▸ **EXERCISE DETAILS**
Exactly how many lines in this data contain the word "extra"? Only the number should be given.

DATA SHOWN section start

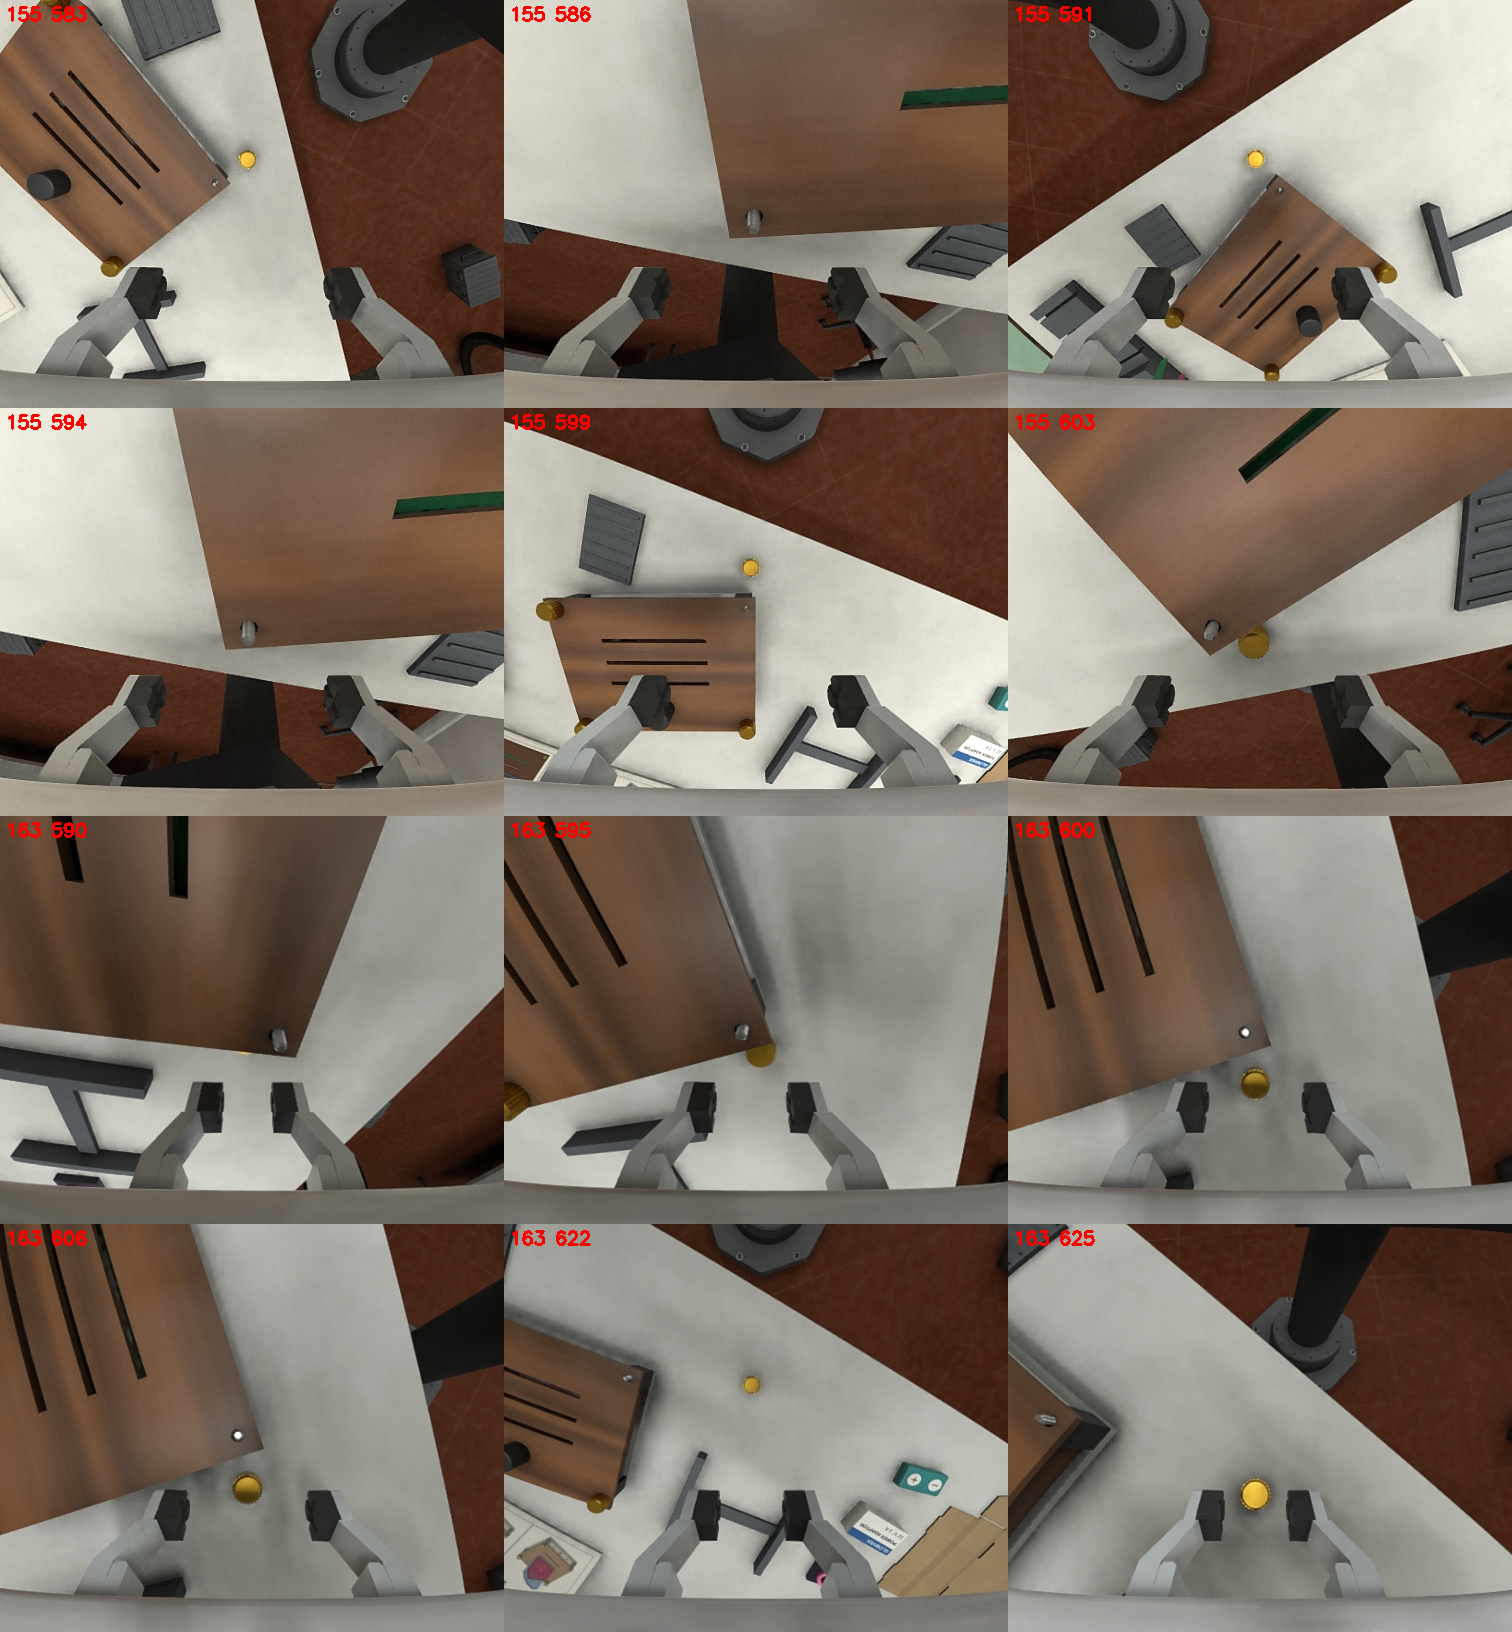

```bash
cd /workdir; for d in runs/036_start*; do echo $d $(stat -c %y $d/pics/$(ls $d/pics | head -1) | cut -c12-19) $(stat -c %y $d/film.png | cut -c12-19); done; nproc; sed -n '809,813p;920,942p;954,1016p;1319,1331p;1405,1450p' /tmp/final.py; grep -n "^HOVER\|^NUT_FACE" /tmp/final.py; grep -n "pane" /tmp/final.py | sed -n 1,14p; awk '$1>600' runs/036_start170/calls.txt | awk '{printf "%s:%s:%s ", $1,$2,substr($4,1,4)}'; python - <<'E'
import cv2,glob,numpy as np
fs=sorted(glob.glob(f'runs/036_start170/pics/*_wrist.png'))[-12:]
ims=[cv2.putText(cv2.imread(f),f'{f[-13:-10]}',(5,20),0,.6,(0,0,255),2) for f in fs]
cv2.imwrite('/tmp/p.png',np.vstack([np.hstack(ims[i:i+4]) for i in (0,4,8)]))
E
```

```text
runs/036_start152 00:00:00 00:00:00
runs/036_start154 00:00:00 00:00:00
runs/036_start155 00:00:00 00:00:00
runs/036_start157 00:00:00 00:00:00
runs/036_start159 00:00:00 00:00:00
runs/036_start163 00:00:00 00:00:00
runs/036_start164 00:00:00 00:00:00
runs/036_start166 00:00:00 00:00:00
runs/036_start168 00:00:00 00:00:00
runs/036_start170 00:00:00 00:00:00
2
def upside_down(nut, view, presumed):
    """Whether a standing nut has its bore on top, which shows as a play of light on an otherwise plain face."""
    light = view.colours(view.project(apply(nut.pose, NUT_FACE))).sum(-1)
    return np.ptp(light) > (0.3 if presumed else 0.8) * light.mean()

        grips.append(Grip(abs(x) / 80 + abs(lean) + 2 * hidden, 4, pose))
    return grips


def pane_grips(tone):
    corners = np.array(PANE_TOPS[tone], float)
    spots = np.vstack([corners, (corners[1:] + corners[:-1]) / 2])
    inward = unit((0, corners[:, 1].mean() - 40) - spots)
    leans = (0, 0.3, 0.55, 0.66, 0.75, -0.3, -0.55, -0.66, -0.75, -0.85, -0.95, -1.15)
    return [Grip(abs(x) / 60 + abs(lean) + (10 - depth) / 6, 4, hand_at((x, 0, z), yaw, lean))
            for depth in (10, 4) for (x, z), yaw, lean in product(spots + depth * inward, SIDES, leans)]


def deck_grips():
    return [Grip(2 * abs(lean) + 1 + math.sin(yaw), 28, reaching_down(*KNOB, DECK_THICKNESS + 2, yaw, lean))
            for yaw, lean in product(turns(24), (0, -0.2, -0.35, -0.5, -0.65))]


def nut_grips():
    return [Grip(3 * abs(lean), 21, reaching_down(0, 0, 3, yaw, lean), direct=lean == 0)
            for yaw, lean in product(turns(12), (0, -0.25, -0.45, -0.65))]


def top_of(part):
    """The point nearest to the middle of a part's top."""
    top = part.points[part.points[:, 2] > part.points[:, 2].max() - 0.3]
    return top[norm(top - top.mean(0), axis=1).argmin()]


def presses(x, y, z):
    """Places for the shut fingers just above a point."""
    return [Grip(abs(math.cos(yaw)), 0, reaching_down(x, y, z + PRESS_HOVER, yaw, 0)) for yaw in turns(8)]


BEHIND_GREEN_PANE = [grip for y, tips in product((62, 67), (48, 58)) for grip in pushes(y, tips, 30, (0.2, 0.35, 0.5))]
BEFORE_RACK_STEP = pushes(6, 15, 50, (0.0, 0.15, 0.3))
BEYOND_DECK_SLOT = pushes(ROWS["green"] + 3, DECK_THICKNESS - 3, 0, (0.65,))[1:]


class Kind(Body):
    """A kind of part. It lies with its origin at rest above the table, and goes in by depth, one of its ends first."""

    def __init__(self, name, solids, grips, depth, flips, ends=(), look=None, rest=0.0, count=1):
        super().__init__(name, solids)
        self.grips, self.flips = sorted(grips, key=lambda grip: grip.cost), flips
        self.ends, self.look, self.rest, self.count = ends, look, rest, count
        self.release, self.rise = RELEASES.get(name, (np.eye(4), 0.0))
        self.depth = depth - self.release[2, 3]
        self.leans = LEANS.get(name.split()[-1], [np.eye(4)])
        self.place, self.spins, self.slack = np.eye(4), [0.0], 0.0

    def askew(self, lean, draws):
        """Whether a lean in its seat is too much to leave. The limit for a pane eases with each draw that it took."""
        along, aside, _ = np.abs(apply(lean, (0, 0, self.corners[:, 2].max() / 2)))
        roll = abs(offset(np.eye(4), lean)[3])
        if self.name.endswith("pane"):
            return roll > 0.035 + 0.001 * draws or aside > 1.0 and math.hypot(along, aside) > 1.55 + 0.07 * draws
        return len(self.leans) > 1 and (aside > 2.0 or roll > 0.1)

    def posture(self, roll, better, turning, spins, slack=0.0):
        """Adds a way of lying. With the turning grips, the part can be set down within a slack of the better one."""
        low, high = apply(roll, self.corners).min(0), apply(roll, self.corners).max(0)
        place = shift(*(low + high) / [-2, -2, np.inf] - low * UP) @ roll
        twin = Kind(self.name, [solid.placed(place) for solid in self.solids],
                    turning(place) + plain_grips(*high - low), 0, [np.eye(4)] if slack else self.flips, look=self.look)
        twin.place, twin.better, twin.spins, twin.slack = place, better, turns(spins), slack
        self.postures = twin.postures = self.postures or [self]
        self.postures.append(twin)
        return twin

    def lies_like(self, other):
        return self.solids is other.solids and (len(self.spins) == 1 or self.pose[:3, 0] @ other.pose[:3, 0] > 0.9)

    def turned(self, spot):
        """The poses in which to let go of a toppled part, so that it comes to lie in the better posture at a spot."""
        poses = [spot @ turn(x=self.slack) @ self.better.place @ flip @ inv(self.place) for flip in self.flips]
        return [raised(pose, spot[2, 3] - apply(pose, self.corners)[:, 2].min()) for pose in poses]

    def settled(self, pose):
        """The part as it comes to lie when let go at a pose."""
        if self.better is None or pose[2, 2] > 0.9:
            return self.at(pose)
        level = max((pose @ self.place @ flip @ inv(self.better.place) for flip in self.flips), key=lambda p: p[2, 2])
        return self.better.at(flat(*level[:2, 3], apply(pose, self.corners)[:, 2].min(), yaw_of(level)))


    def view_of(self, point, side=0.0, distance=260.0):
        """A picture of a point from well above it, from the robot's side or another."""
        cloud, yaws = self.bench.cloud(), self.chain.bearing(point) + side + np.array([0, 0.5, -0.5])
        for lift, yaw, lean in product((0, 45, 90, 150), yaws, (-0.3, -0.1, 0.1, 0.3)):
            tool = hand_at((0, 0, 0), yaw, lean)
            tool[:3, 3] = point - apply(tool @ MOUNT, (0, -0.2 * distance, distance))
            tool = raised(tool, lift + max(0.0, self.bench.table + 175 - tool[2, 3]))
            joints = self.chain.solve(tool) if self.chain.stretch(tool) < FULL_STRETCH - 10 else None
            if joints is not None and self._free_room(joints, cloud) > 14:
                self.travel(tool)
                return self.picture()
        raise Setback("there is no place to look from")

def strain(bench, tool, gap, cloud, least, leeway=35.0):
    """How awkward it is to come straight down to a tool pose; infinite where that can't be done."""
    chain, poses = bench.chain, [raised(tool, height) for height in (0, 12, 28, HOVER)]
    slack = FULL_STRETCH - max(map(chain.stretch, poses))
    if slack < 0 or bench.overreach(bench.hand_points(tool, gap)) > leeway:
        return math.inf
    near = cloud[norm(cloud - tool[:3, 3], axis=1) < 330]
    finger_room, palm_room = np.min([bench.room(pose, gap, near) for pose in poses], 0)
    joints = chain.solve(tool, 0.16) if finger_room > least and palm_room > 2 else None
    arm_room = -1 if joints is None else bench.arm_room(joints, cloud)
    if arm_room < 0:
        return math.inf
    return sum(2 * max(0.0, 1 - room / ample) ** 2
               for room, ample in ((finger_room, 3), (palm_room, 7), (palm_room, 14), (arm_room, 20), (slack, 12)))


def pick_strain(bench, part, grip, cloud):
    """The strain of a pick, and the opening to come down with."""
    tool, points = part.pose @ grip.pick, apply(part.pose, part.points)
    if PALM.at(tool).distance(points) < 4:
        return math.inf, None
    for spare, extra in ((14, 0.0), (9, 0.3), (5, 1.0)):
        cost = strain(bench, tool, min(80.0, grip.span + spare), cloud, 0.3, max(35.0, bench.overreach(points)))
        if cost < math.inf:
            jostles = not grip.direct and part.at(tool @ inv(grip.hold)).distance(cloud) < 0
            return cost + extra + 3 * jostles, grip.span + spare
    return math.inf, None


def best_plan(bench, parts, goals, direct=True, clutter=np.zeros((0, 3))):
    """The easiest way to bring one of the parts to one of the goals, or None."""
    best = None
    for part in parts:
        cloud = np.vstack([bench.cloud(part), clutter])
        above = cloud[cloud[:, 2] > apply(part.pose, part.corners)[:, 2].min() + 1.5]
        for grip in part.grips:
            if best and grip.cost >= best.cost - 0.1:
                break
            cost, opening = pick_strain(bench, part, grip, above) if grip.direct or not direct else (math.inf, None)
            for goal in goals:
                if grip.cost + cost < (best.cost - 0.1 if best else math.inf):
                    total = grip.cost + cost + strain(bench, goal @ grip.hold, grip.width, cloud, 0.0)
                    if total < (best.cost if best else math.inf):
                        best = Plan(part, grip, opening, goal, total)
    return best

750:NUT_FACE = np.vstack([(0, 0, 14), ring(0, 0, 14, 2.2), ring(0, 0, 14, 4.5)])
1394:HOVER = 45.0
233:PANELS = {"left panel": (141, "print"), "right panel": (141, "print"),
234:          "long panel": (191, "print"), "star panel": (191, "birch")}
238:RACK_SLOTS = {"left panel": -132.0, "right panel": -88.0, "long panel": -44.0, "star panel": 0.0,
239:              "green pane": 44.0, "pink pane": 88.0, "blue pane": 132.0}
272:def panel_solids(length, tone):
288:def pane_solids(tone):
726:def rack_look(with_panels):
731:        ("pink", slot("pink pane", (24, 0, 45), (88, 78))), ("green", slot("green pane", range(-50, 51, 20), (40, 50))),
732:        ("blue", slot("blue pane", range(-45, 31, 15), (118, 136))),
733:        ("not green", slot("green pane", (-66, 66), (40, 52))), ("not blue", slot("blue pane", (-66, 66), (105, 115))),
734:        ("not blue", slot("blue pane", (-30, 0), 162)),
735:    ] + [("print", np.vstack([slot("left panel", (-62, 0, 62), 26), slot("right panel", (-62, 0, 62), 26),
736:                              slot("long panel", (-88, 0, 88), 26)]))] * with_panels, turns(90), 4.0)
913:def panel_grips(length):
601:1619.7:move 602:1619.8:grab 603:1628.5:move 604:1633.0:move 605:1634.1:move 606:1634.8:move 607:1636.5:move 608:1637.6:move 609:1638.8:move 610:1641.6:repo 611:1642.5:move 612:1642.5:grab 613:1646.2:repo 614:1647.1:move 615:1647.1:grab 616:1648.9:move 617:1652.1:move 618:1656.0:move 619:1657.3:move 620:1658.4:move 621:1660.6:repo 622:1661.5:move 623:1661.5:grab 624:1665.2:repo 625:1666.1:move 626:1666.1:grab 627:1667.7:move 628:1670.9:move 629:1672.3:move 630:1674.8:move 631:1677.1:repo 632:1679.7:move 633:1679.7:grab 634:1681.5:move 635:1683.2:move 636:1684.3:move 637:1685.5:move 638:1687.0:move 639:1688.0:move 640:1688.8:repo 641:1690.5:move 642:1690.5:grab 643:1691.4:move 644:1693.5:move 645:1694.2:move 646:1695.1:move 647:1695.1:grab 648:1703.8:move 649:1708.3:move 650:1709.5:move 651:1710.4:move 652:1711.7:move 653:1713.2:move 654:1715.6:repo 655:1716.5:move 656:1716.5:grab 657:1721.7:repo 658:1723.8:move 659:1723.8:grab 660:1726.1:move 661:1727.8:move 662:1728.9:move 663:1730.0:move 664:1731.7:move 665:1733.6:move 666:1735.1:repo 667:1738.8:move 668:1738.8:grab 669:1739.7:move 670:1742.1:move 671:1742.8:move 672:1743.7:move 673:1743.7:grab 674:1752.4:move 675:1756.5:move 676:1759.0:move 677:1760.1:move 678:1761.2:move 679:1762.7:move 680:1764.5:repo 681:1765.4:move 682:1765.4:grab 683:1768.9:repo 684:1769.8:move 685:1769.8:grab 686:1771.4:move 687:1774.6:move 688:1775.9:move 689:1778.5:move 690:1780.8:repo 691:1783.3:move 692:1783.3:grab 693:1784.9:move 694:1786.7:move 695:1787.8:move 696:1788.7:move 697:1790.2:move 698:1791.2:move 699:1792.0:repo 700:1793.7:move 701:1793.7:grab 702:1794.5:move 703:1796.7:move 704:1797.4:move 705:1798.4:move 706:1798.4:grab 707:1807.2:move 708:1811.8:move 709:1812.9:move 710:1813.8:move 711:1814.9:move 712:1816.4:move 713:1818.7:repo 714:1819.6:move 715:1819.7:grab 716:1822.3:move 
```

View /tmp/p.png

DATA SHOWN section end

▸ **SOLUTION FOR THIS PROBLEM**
2